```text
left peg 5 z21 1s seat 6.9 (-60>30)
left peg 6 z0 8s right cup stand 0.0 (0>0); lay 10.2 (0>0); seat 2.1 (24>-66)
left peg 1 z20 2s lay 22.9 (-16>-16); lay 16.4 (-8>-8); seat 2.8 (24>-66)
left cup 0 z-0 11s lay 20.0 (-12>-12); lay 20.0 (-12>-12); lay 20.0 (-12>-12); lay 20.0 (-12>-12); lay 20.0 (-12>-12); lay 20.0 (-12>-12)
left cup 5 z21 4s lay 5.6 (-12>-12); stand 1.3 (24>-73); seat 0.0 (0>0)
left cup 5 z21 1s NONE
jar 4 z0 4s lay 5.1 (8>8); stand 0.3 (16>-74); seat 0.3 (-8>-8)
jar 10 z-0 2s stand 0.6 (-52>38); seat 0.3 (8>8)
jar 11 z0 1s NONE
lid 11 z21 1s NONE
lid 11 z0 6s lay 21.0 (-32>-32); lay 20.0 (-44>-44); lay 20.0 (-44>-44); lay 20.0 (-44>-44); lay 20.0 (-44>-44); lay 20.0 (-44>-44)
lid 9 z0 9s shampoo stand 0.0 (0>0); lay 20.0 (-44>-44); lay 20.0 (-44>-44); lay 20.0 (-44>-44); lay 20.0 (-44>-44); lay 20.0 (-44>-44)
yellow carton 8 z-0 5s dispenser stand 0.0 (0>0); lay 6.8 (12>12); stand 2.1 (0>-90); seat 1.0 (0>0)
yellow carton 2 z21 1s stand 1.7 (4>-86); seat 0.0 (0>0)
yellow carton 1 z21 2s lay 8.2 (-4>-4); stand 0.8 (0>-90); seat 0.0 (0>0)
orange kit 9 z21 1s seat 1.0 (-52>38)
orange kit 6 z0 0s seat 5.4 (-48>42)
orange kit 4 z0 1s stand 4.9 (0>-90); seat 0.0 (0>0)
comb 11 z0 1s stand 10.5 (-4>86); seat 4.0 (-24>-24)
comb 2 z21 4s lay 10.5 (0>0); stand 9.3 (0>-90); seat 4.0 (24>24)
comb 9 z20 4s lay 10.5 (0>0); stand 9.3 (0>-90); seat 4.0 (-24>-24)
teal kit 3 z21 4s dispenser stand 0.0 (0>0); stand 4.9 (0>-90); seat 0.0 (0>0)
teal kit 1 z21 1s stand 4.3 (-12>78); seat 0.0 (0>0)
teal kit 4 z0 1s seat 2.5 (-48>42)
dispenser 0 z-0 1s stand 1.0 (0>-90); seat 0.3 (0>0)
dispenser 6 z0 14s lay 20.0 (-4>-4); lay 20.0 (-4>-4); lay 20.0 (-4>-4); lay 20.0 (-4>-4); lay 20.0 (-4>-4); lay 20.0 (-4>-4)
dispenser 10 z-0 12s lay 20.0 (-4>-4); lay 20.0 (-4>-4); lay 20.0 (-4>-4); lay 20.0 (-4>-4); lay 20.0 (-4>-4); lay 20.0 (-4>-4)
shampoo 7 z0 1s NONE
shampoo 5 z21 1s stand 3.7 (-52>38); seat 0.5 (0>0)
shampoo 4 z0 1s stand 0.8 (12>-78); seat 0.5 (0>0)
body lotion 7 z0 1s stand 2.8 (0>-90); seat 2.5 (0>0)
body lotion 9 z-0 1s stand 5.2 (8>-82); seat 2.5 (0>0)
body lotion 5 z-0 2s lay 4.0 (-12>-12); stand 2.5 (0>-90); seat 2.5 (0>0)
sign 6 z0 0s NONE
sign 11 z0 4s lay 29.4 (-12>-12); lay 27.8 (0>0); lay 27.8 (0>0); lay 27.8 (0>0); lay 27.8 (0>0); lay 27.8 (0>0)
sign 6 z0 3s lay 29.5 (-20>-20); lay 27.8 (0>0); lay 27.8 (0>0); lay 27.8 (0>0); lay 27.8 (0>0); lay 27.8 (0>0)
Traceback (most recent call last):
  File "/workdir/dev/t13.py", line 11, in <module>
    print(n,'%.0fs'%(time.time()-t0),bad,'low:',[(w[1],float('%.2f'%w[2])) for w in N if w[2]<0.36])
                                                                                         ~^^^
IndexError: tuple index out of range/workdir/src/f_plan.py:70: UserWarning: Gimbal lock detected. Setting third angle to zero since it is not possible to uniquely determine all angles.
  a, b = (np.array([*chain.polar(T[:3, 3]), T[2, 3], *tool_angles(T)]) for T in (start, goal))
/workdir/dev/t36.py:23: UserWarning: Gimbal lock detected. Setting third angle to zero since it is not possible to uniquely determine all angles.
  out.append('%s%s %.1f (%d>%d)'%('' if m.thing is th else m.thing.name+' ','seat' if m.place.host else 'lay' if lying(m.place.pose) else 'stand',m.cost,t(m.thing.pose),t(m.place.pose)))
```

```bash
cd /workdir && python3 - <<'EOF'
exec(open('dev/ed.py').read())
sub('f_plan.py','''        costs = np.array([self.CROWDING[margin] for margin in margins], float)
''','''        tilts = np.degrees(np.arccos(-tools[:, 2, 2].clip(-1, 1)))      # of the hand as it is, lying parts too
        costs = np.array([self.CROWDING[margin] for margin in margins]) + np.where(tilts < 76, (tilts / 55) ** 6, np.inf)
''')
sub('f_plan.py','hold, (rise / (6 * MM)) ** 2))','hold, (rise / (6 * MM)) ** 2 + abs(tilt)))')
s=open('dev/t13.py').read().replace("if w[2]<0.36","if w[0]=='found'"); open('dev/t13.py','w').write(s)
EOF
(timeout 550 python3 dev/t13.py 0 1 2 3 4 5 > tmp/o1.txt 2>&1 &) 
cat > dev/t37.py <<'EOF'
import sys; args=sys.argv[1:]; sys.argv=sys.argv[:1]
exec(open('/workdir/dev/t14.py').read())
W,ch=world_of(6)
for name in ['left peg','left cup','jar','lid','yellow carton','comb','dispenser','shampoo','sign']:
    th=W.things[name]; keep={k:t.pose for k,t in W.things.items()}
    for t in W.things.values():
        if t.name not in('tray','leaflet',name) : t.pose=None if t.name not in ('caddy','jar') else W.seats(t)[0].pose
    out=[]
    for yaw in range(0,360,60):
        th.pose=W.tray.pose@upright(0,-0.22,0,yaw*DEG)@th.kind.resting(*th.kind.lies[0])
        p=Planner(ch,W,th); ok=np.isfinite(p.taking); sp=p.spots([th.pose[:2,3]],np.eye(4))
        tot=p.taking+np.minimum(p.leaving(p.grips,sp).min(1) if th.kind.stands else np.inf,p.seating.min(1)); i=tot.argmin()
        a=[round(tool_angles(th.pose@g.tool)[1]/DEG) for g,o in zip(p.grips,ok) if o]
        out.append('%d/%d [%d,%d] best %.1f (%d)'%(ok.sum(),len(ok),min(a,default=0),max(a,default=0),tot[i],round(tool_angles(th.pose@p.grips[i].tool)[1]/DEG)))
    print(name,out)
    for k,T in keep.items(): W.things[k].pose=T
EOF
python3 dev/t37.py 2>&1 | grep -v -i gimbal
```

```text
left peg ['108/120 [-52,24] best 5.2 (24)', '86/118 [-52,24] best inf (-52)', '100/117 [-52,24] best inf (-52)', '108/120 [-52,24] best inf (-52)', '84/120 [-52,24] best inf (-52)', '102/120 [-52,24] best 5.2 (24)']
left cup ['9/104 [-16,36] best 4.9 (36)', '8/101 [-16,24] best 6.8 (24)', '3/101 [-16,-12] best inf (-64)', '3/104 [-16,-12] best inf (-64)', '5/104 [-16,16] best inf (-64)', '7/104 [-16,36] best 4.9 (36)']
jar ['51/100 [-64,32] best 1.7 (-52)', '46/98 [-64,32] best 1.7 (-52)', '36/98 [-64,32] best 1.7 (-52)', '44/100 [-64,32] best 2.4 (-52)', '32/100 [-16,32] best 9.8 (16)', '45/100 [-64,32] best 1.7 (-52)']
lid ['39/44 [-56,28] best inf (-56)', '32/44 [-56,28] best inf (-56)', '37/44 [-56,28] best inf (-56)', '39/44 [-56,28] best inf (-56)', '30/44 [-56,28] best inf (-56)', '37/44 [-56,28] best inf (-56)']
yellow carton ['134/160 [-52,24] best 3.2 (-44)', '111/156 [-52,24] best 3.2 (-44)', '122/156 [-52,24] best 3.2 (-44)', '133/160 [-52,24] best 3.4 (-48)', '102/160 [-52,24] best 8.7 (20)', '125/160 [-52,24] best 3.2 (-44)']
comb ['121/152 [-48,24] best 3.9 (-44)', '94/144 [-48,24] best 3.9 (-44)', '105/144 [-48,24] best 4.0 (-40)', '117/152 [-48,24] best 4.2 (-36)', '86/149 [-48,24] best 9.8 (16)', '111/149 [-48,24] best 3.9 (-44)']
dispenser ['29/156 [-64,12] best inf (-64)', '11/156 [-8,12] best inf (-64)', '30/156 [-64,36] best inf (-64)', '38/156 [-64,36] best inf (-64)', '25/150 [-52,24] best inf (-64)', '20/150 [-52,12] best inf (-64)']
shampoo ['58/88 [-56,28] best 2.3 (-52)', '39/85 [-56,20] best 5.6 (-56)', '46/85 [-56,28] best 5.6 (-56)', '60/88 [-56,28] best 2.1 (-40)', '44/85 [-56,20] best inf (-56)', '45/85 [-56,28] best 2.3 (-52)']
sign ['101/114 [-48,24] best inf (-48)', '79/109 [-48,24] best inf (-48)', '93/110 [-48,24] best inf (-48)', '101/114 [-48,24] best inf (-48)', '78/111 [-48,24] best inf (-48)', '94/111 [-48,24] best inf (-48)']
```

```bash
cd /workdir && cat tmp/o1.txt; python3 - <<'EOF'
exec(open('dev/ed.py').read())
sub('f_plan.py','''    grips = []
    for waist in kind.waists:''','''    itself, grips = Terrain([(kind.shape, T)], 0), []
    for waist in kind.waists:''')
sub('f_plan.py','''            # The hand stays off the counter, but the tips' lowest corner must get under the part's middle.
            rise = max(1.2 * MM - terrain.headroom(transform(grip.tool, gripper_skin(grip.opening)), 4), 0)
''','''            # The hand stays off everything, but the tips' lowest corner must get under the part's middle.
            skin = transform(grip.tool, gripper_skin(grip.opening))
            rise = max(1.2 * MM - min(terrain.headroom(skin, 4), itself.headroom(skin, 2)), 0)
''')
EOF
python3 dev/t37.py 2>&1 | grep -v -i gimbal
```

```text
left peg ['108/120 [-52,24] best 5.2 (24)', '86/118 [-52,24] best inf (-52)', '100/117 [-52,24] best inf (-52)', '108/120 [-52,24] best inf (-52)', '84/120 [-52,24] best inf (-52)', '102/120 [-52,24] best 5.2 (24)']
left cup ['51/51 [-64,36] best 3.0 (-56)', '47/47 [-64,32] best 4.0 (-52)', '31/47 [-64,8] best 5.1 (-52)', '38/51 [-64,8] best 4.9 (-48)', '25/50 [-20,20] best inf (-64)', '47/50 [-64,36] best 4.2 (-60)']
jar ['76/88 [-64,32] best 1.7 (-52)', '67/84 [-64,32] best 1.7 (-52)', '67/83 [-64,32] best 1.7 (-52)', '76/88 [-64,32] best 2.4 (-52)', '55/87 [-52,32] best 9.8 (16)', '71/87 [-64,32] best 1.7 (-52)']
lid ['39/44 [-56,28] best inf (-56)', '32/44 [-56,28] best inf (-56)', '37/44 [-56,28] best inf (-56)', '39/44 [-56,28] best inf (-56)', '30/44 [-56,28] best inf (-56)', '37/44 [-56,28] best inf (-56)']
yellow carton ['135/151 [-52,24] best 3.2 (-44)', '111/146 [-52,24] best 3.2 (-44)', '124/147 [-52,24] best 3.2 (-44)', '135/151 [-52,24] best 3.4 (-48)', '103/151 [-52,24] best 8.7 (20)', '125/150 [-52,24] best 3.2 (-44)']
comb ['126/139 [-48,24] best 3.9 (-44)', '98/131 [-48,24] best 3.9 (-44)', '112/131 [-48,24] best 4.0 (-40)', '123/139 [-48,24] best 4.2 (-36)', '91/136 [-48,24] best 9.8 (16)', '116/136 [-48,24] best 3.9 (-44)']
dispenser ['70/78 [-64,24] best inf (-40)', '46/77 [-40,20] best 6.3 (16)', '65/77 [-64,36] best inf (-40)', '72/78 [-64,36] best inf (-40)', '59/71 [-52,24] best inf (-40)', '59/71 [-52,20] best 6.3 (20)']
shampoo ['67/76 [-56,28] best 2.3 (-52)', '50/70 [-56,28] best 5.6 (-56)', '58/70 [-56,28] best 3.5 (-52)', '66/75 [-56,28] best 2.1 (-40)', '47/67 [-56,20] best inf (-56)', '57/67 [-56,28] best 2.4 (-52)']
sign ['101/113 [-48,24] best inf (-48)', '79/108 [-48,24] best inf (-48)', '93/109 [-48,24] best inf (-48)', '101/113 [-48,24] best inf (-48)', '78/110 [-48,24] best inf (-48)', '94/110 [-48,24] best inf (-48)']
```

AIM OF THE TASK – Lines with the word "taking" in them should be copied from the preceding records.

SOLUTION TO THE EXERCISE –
        p=Planner(ch,W,th); ok=np.isfinite(p.taking); sp=p.spots([th.pose[:2,3]],np.eye(4))
        tot=p.taking+np.minimum(p.leaving(p.grips,sp).min(1) if th.kind.stands else np.inf,p.seating.min(1)); i=tot.argmin()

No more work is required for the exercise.